Development of important macroeconomic
|GLOBAL TRADE (IN REAL TERMS)|
Trade in goods
The data for 2018 to 2020, adjusted for price and calendar effects,are based on information and estimates available as of February 2021. Source: Oxford Economics
Global economic development in 2020 was heavily marked by the effects of the Covid-19 pandemic. Following the first wave of infection from February to early summer 2020, the economy of many countries experienced a noticeable recovery up to September 2020. However, a second wave significantly delayed a return to growth.
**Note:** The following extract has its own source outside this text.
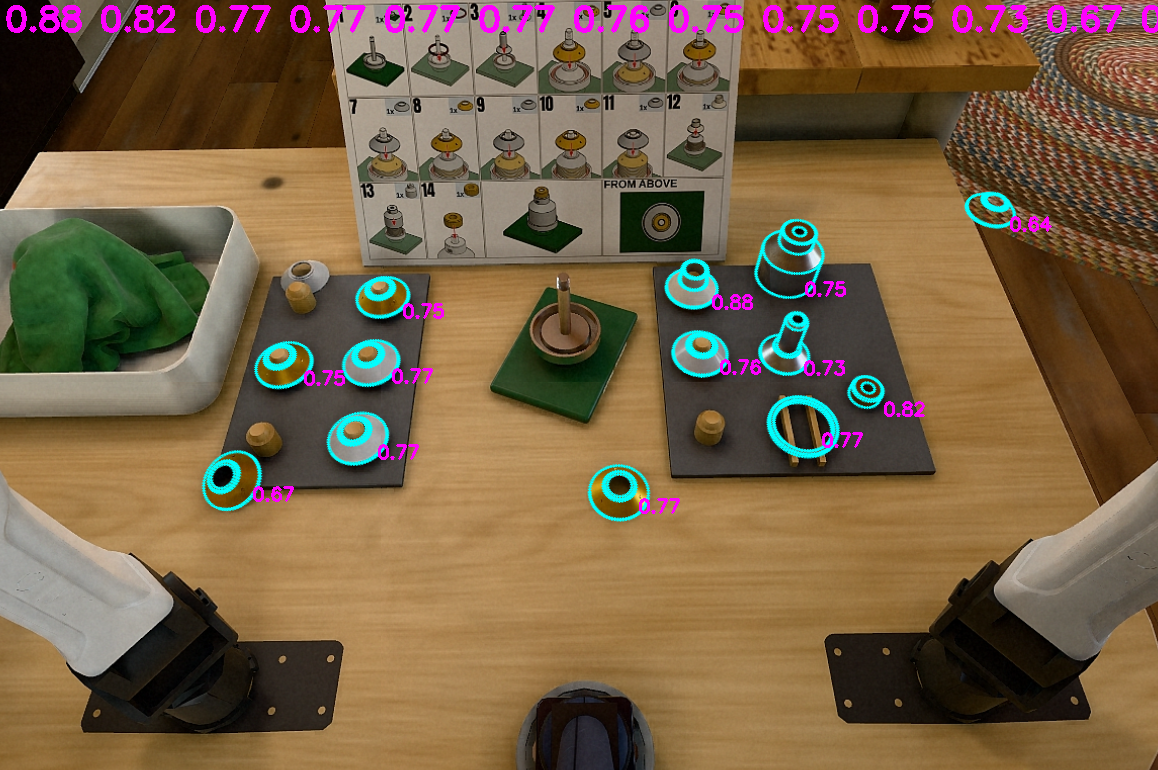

The more targeted nature of the measures taken by many countries to combat the spread of the virus during the second wave of infection meant that the economy overall was no longer as heavily restricted, but this came at the expense of some sectors, such as tourism and catering in particular.
The supply side was put under strain by interruptions to international production chains, particularly in the area of capital and durable consumer goods. Demand was adversely affected by lower household incomes and increased uncertainty. Durable consumer goods were particularly affected in this respect. In addition to the manufacturing sector, social distancing severely affected many service sectors such as transport and hospitality.
The Covid-19 pandemic worsened what was in some cases already negative development, as many economies had already been experiencing a significant slowdown in economic growth. Global trade, for example, had barely grown in 2019.
The major economic regions were affected by the economic crisis to different degrees. By implementing drastic measures, China managed to reduce the spread of the virus comparatively quickly, thus limiting the impact on its economy. China was one of the only industrial nations whose economy grew in 2020, although at a much more moderate rate than in previous years. As a result, growth in the Asia/Pacific region only slowed slightly. The slowdown was significantly stronger in the USA and the whole of North America. Since foreign trade and cross-border production chains are less significant than in Europe or some Asian countries, there were also fewer external negative effects.
Europe was affected more significantly by the effects of the Covid-19 pandemic. Economic output fell sharply, particularly in the major Western European economies of the United Kingdom, Italy, Spain and France. The economies of Scandinavia and Eastern Europe, on the other hand, suffered less; Germany also recorded a comparatively smaller, but nevertheless substantial, decline in economic output. Germany’s strong dependence on foreign trade had a negative impact, particularly for capital goods. However, due to its solid public finances, Germany was better equipped than other countries to counter the negative consequences of the Covid-19 pandemic. Among other things, the economy was supported by loans, tax relief and the short-time working program. The lower oil price and a continuation of the highly expansionary monetary policy of the European Central Bank (ECB) also provided economic support.